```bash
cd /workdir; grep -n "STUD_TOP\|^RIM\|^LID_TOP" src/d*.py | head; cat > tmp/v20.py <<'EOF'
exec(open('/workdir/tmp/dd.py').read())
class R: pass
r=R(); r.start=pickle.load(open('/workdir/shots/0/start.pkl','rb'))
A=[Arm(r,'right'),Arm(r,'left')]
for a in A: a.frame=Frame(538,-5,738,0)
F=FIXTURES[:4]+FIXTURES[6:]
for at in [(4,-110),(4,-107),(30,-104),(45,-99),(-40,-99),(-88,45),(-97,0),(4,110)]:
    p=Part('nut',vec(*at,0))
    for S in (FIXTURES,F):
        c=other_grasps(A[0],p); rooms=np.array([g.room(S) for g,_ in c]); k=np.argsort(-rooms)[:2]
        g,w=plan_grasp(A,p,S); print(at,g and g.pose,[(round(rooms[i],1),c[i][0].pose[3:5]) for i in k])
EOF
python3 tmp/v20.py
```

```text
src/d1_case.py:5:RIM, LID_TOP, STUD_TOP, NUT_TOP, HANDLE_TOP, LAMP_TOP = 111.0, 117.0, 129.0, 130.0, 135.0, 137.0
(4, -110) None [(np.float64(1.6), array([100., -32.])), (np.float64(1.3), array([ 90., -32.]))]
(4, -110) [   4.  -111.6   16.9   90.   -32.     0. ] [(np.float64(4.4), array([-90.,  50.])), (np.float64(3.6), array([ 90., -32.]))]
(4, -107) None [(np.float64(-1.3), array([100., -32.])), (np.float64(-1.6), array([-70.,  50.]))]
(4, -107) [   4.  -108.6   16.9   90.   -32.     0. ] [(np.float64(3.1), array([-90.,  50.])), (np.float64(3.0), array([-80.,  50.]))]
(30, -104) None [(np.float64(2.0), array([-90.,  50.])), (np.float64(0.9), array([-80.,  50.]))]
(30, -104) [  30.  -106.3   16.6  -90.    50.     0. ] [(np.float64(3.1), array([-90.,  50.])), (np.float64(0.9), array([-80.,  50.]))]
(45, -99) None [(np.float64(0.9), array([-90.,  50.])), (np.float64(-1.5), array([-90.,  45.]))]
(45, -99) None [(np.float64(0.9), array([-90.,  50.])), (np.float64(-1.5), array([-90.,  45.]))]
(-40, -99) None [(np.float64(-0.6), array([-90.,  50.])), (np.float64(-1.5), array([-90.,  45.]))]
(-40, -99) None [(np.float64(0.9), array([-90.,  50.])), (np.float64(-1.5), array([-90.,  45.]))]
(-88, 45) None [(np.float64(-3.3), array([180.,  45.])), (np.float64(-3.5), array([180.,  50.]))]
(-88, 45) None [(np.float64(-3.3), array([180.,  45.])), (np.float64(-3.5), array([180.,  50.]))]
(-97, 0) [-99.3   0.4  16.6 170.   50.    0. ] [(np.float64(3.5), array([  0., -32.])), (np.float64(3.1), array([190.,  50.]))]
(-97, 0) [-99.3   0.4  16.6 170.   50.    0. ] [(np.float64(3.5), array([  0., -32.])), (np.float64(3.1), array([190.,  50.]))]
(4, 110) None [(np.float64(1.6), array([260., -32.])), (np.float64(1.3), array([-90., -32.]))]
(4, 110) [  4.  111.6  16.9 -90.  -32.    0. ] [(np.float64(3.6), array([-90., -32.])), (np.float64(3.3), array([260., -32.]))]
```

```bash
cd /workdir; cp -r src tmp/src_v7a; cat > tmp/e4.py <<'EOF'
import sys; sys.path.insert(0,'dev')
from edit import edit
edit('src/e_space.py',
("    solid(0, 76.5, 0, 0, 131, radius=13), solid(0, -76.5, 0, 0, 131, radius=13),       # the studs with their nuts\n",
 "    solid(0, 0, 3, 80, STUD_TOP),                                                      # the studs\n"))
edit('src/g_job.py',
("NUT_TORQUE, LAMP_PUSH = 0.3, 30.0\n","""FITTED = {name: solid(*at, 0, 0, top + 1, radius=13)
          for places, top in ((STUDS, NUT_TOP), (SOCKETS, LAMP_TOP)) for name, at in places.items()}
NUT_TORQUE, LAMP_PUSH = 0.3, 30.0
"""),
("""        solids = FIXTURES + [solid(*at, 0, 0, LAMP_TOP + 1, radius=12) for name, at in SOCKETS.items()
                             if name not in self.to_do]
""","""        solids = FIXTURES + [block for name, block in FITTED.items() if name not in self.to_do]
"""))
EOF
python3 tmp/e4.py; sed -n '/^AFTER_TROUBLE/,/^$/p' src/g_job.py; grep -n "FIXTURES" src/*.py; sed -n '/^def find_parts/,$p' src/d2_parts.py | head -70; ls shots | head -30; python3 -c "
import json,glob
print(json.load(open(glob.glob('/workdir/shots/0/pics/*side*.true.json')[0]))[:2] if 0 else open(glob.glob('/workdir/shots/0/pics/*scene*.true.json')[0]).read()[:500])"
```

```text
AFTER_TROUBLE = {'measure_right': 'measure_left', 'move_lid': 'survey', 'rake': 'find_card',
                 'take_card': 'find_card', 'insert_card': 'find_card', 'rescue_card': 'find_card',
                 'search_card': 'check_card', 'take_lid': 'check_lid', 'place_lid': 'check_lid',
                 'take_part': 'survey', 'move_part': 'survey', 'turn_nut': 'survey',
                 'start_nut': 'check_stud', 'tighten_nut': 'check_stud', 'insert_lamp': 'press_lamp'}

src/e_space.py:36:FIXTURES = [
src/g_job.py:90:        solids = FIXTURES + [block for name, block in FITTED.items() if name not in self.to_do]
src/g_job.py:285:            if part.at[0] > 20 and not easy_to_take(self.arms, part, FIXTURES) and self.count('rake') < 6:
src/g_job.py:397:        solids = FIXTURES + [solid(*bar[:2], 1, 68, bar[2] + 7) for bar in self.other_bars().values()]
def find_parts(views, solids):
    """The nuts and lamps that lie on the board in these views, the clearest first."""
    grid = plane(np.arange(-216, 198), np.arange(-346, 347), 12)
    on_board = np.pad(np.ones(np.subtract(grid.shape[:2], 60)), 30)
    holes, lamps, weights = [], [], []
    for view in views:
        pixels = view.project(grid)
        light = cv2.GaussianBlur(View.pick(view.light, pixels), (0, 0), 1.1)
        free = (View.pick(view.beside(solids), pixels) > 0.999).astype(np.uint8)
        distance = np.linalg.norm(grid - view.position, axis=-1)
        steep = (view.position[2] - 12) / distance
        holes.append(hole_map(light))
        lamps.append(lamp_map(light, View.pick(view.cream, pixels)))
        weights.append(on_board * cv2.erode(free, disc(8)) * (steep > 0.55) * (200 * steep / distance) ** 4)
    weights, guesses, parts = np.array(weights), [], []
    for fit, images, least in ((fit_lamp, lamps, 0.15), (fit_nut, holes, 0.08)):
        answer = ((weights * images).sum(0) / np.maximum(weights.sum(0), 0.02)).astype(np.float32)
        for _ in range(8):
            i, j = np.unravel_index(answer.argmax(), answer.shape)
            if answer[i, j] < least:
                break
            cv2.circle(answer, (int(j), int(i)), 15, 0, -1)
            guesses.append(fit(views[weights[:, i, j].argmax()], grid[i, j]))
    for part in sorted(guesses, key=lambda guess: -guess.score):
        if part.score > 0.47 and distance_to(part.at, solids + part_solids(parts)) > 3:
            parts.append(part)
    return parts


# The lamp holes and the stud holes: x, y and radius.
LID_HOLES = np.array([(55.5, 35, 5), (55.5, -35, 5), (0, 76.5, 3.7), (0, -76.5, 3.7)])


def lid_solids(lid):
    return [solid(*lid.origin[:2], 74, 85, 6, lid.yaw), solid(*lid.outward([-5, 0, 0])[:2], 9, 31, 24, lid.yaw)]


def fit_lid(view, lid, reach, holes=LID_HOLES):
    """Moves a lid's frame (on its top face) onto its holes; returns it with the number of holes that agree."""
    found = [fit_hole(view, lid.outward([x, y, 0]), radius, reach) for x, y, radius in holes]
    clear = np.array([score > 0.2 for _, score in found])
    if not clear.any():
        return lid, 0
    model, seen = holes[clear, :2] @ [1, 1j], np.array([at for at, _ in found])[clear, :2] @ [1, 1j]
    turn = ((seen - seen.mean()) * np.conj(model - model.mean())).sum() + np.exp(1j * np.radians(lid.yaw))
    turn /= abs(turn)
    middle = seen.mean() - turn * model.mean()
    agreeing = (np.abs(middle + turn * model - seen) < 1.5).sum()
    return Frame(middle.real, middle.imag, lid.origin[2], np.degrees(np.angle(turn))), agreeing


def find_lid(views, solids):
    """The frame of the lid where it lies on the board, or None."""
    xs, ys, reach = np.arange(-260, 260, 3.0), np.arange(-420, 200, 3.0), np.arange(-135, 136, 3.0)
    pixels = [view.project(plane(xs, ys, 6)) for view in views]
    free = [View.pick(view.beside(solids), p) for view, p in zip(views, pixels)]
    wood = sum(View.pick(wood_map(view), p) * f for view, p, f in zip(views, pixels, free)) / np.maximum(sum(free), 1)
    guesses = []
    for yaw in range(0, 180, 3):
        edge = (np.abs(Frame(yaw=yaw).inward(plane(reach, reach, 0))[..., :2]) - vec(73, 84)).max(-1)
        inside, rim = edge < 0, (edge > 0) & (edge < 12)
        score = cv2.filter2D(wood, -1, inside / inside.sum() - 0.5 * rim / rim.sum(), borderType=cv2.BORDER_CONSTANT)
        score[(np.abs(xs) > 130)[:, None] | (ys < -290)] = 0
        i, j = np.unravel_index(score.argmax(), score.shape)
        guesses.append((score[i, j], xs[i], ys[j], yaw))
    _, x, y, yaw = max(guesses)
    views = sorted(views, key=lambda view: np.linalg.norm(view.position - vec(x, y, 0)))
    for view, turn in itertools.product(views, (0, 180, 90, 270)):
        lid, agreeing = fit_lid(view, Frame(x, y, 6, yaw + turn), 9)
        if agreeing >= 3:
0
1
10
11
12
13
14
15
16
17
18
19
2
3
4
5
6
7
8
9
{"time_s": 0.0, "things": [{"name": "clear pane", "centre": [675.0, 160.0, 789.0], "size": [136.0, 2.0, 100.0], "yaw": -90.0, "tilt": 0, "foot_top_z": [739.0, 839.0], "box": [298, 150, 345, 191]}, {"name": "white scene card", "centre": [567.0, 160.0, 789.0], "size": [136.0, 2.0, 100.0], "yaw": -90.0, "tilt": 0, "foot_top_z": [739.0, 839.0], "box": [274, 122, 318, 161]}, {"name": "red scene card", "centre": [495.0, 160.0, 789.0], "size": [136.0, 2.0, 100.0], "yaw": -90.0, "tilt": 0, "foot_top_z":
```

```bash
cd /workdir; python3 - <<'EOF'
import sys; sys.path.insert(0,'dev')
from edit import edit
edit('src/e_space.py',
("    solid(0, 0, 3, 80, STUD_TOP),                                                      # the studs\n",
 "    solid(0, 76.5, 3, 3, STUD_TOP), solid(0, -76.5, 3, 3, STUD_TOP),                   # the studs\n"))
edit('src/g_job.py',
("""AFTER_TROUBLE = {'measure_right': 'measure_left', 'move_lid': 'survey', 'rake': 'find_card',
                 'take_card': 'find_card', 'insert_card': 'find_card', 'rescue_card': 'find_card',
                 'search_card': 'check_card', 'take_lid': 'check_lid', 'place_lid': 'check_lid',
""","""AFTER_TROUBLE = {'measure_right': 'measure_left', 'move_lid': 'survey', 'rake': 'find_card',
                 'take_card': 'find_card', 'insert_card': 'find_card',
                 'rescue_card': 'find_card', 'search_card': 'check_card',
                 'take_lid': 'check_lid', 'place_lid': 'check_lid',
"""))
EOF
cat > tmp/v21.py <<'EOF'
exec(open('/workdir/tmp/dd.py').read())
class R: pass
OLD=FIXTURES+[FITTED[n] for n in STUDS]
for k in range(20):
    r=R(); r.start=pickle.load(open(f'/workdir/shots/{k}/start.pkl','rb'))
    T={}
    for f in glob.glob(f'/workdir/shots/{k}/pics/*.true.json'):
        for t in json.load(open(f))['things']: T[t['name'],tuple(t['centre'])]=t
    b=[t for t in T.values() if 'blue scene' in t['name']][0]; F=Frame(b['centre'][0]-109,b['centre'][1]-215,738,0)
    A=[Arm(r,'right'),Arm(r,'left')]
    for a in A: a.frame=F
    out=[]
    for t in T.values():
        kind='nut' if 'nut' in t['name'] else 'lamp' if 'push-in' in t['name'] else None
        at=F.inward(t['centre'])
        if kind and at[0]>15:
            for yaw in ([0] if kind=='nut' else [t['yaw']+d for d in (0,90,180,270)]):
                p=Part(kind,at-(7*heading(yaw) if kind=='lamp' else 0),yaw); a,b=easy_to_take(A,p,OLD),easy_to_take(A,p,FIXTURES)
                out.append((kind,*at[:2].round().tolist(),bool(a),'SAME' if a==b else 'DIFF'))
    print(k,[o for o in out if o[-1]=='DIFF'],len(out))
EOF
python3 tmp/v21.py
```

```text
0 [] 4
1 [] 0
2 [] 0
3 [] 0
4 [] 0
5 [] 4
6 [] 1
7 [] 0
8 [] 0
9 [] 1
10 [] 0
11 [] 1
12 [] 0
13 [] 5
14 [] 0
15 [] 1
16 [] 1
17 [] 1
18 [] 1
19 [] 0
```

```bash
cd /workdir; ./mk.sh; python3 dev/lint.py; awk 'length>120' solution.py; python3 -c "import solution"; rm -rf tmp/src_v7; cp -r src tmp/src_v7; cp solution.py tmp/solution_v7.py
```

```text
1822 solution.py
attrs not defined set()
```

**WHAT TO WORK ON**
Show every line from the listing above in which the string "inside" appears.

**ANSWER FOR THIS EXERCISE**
        inside, rim = edge < 0, (edge > 0) & (edge < 12)
        score = cv2.filter2D(wood, -1, inside / inside.sum() - 0.5 * rim / rim.sum(), borderType=cv2.BORDER_CONSTANT)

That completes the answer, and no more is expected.